Improve the communication game

Neil Shah also stated that improving communication with shareholders is another key reform area every big business should look after. The use of outdated communication methods, such as paper-based ballots, has caused friction between investors and corporate leadership.

“A lack of communication has led to misunderstandings, with investors accusing companies of secrecy. ExxonMobil shareholders, for example, criticised management in 2023 for not disclosing the financial impact of its net zero proposals. Digital investor relations should become standard practice, allowing more transparent and efficient communication. This would enable boards to share documents and proposals with shareholders, while also facilitating early feedback ahead of AGMs. This approach would reduce conflicts, especially as many proxy disputes are resolved before AGMs,” Neil Shah said.

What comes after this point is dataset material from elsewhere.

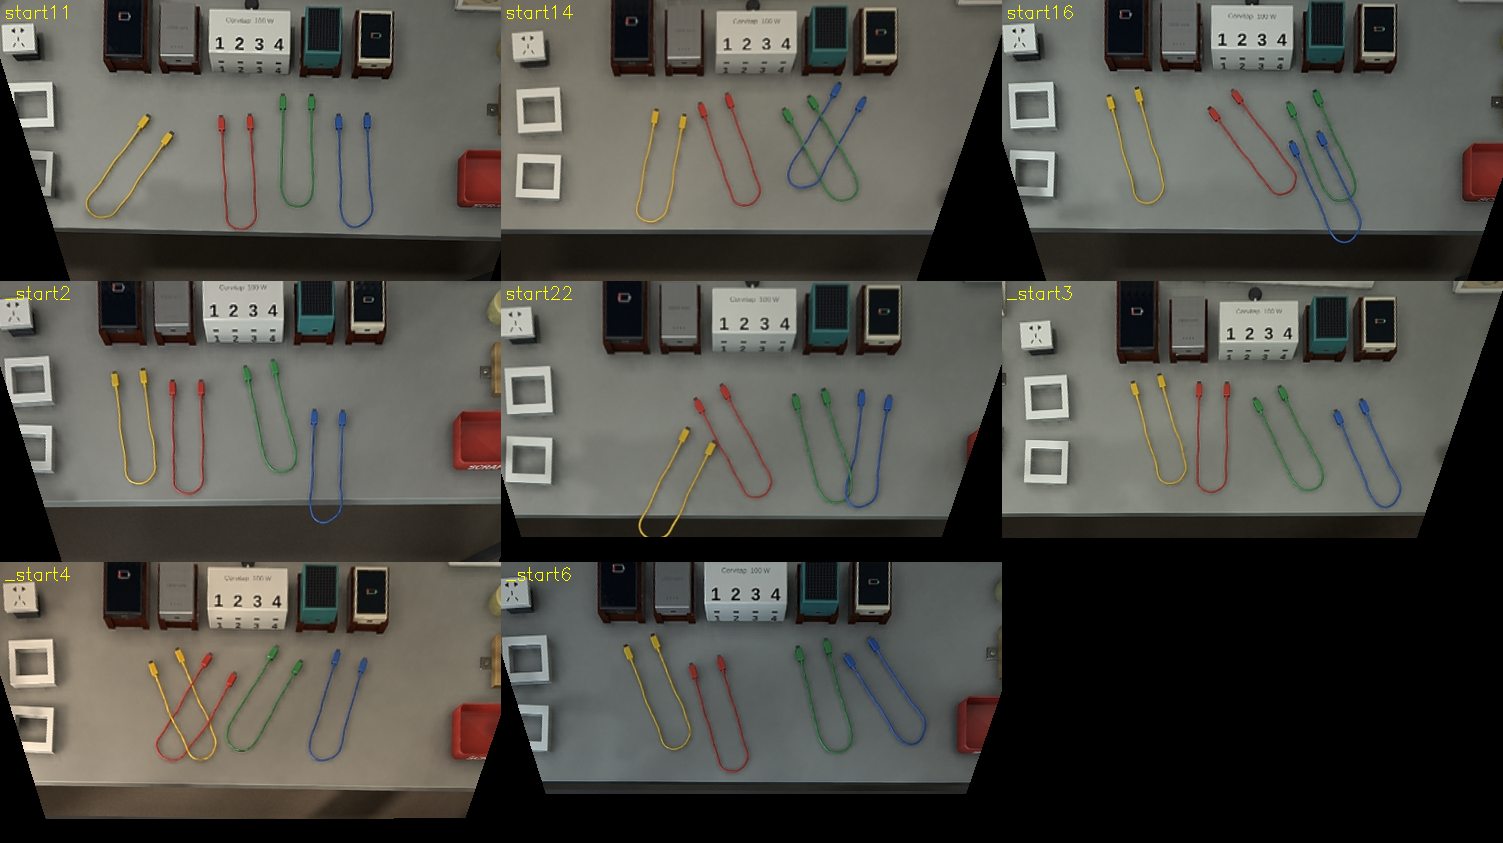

Another thing corporates can do is plan the meeting ahead of time and stick as closely to the planned topics as possible. While the meeting may provide opportunities to discuss other topics, it is essential to keep the focus on the main issue at hand to ensure that the event yields a productive outcome.
The host of the meeting or an appointed attendee can take the role of guiding the discussion agenda and keeping the participating stakeholders focused on the topic. This will save everyone’s time and help drive productivity within the company, apart from promoting corporate transparency.

Few other points

Apart from working on the regulation and communication fronts, businesses and their boards need to be on the same page on cyberattacks, which are becoming a regular threat. Data security, confidentiality, and system resilience should be the top focus areas in board meetings, given that any incident of data breach and subsequent blackmailing by threat actors (for ransoms) will only erode the stakeholder trust, apart from denting the affected company’s brand value.

Another area where companies and their boards need to find amicable solutions is executive compensation.

In the words of Neil Shah, “While there is a strong business case for competitive executive pay, boards must be transparent and communicate the benefits of attracting top talent to investors. Benchmarking executive pay against competitors can help ensure compensation is appropriate, and clear communication can reassure shareholders that these decisions benefit the company long-term.”

Another contention area is ESG policies. These policies will increasingly play a crucial role in corporate governance, particularly as regulations now require companies to promote sustainability, either through initiatives or operational activities. Boards should help the companies set ESG targets, bring in experts, and ensure compliance. At the same time, it’s essential to communicate the impact of ESG measures to avoid shareholder dissatisfaction.

The boards should set diversity targets and appoint members to promote inclusivity throughout the company. Creating subcommittees dedicated to this goal can ensure that diverse voices contribute meaningfully to corporate decision-making.

“While issues like executive compensation and ESG will continue to spark debate, the broader challenges surrounding corporate governance are solvable. By adopting straightforward reforms, companies can significantly enhance their governance practices and meet the demands of today’s business environment,” Neil Shah noted.

Effective corporate governance hinges on clear communication, accountability, and strategic decision-making during board meetings. By embracing transparency, sticking to rules and regulations, and encouraging collaboration, businesses can not only resolve boardroom tensions but also build trust with stakeholders and position themselves for long-term success.